The ED and radiology had never heard of direct door-to-CT. MRI techs had never done an emergent MRI before. We had no institutional protocols on how to implement emergent and expedited evaluation for LVOs.

With my fellowship training in neurocritical care, as well as residency training in emergency medicine, and being a part of both departments (neurological surgery and emergency medicine), my contribution was in helping create the stroke-alert process. This process included direct door-to-CT by each ambulance crew with suspected stroke patients, pre-hospital activation of emergent neurology consultation, simultaneous (rather than serial) evaluation by emergency medicine and neurology starting at the ambulance entrance, as well as systematic evaluation for large-vessel occlusion strokes.

To make this happen, we had many multidisciplinary meetings. We did extensive education to all stakeholders (faculty and staff and residents in emergency medicine, neurology, neurosurgery, radiology, EMS, nursing) and convinced them to activate stroke alerts beyond three hours after onset, trust EMSs vital signs, forget old wives tales of contrast induced nephropathy, changed culture of a series approach to stroke care to a more parallel one, where nurses, techs, pharmacists, emergency medicine physicians and neurologists literally work shoulder to shoulder to diagnose and treat acute strokes as quickly as possible. And sure enough, our time-to-treatment numbers drastically improved. In addition, we created standardized thrombectomy criteria, streamlining the process of activating the neuro-interventional team.

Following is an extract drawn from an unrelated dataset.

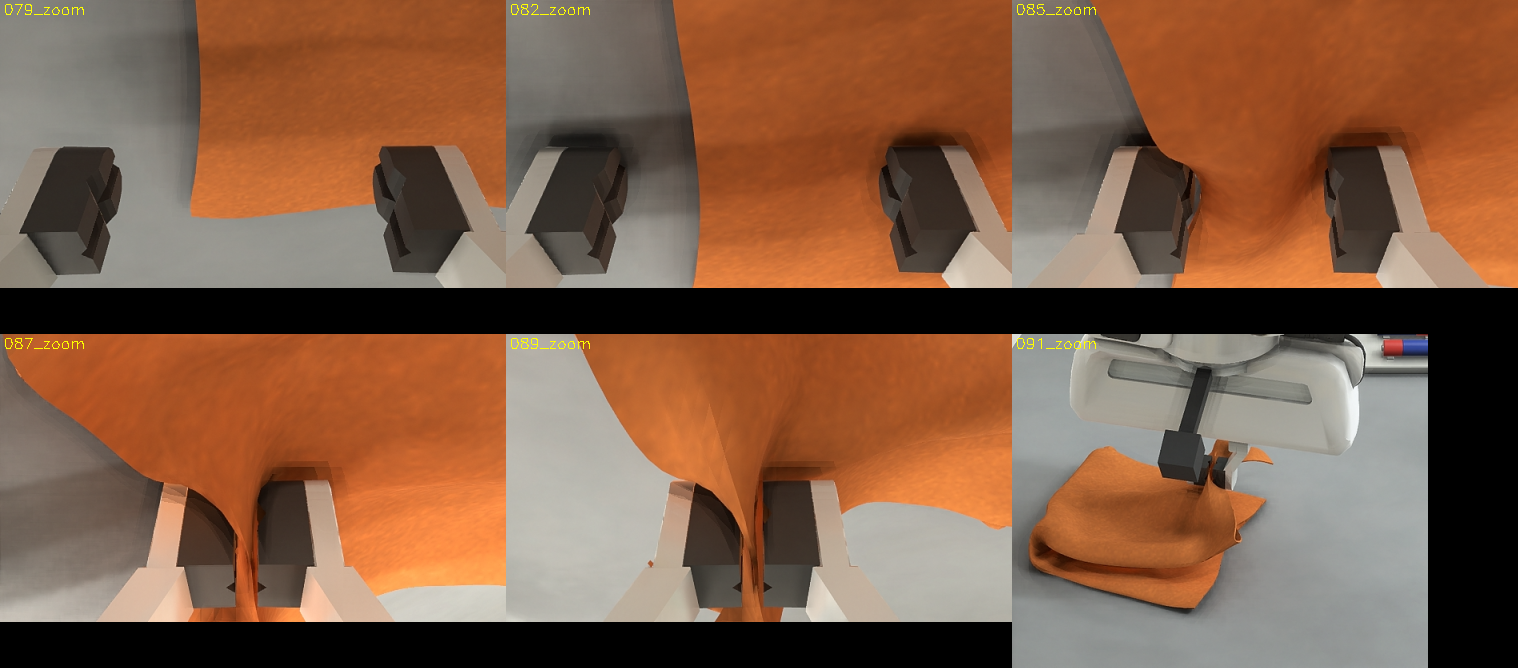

I used to think that I was instrumental in keeping this process afloat, but as we have built up the program, added more expertise and experience, I see that I helped build something that no longer requires my daily diligence. I used to show up to every stroke alert that came into the ED, regardless of where I was in the hospital, what clinical shift I was on or if I was in my office doing non-clinical work. I have steadily decreased this over time, all the while our times to alteplase and times to thrombectomy have continued to improve. As I reflect on all the work that that our team has put into this, I know none of us could have done this alone, and that we are truly stronger together.